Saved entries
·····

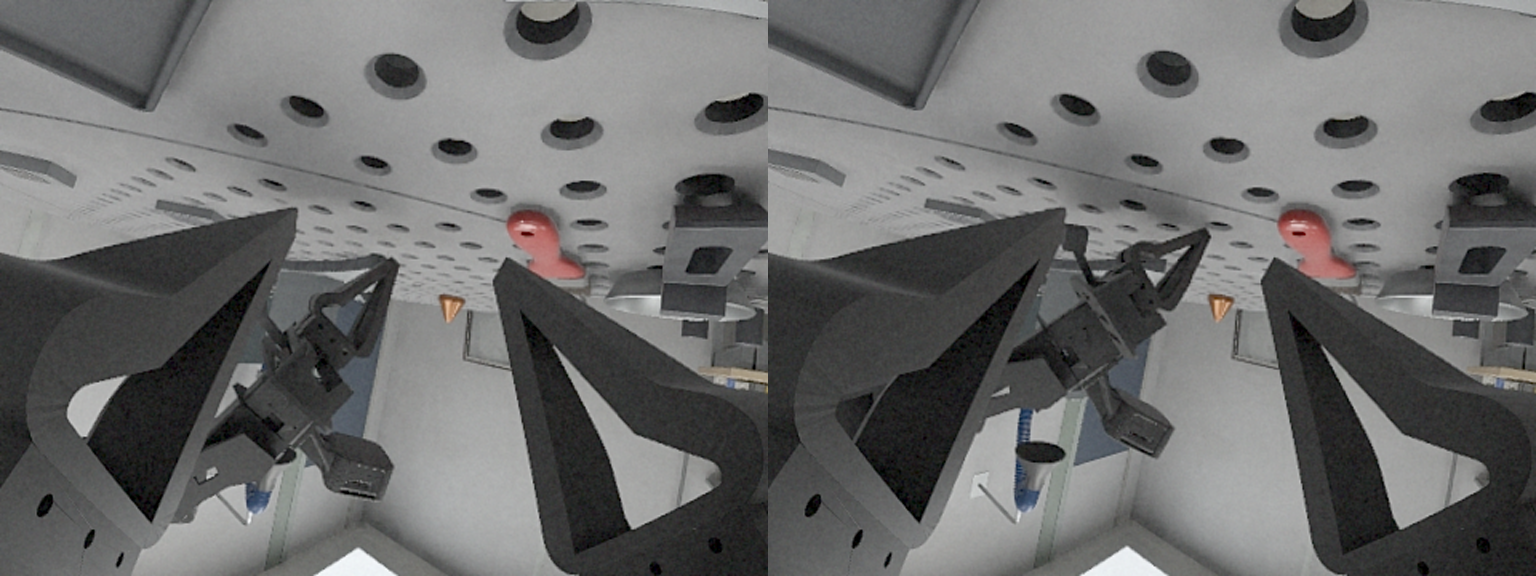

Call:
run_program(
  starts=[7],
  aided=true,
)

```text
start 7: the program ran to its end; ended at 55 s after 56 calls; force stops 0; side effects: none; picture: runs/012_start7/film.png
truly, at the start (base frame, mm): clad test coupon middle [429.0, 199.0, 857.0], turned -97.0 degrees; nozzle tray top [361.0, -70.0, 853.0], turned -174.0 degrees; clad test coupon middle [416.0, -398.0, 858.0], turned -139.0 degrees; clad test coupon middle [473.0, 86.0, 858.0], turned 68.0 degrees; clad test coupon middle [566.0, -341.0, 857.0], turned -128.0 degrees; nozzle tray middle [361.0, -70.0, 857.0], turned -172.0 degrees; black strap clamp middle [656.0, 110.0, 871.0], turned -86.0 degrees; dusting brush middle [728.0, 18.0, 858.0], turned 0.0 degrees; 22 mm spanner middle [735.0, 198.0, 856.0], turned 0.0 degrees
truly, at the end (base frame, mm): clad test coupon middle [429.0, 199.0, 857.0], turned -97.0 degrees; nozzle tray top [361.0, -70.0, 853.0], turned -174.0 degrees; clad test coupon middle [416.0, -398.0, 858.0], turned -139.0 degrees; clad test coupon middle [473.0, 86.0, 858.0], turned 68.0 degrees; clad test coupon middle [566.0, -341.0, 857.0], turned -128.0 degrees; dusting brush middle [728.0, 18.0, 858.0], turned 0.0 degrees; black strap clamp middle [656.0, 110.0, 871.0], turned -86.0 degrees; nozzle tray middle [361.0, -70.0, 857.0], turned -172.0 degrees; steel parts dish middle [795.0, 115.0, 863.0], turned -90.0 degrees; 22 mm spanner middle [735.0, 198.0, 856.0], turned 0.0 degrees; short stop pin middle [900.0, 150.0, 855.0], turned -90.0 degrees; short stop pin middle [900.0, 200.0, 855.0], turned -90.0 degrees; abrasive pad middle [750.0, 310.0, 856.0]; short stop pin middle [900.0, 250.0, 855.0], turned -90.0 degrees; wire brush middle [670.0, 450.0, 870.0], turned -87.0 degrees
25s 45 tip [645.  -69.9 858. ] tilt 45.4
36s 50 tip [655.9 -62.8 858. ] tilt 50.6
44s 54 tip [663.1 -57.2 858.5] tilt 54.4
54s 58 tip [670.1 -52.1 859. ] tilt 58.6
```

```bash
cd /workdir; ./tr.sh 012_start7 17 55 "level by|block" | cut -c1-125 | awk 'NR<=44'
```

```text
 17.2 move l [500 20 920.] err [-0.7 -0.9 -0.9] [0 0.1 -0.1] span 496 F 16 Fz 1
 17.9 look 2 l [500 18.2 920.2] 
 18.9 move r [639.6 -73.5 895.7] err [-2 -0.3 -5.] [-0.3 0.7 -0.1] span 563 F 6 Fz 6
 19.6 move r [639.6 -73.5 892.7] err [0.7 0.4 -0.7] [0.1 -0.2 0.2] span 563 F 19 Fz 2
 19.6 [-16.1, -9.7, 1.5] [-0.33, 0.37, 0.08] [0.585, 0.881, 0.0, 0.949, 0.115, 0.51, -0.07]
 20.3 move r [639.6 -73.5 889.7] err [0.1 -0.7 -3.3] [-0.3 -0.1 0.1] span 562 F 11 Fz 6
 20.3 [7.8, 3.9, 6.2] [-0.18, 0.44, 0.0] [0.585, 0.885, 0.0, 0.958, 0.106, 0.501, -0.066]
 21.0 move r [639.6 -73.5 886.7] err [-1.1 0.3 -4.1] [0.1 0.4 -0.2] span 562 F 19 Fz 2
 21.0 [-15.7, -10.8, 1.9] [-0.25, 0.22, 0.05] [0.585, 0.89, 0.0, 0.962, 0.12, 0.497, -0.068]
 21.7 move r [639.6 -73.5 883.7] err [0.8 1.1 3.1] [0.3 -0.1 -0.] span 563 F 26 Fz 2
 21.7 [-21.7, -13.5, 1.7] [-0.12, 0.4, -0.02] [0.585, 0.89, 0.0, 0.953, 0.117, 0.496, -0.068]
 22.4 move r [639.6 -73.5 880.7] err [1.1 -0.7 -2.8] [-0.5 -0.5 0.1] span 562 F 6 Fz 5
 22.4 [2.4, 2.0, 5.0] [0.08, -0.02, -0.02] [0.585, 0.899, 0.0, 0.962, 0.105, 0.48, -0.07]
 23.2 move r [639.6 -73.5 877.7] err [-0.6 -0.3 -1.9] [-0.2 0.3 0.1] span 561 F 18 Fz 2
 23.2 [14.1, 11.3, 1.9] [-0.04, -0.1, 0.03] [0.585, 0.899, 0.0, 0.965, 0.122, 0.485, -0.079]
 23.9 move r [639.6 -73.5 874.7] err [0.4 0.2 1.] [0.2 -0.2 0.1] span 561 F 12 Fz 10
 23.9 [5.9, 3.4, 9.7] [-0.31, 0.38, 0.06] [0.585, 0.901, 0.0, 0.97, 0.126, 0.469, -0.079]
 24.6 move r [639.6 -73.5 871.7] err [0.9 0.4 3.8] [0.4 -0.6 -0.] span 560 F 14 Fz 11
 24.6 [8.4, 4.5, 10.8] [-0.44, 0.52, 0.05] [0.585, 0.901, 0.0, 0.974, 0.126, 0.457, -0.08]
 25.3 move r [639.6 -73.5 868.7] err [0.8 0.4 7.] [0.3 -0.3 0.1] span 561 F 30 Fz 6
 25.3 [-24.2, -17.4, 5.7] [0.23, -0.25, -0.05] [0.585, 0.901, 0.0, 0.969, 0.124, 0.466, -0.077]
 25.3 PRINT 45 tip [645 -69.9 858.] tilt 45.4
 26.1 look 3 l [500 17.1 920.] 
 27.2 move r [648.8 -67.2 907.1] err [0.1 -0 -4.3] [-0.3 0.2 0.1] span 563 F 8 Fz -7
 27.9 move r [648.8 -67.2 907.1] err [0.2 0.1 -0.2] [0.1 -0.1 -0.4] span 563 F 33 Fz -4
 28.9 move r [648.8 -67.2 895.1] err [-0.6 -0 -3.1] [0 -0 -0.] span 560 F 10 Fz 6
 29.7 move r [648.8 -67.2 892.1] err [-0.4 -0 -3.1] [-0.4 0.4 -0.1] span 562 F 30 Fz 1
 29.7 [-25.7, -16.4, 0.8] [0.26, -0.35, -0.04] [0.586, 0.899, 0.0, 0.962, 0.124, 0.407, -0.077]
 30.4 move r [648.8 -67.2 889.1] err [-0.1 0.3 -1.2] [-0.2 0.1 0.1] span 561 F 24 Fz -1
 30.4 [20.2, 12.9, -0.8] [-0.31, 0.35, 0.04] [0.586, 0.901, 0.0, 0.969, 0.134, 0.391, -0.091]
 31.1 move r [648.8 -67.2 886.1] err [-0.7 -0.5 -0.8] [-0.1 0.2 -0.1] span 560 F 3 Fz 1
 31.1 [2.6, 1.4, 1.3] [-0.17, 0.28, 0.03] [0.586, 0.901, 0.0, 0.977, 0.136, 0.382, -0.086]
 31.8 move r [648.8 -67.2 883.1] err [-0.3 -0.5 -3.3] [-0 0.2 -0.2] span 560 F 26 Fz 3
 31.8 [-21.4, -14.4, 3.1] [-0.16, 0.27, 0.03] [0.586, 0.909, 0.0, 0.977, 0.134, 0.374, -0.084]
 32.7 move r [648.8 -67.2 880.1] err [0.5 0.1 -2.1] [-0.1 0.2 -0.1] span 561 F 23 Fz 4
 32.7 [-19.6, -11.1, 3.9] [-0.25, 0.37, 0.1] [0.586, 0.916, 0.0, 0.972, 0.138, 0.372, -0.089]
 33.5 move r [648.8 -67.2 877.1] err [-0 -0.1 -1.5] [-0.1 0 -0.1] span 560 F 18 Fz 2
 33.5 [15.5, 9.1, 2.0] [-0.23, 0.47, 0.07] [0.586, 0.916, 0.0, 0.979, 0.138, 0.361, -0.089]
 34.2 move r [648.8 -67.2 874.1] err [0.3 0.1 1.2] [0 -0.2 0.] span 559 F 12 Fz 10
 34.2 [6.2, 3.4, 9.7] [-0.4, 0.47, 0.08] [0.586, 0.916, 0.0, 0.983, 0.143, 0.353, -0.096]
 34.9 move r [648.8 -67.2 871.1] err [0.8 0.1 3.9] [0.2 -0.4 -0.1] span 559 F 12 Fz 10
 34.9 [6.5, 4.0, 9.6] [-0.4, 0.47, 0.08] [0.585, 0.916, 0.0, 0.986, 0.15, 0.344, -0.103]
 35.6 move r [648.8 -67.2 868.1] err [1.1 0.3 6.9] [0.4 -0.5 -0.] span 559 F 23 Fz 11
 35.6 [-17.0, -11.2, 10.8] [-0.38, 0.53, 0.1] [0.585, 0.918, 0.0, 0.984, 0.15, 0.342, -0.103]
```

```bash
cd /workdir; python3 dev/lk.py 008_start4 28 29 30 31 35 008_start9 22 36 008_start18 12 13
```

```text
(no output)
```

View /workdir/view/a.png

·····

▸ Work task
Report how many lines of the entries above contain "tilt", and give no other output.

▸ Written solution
5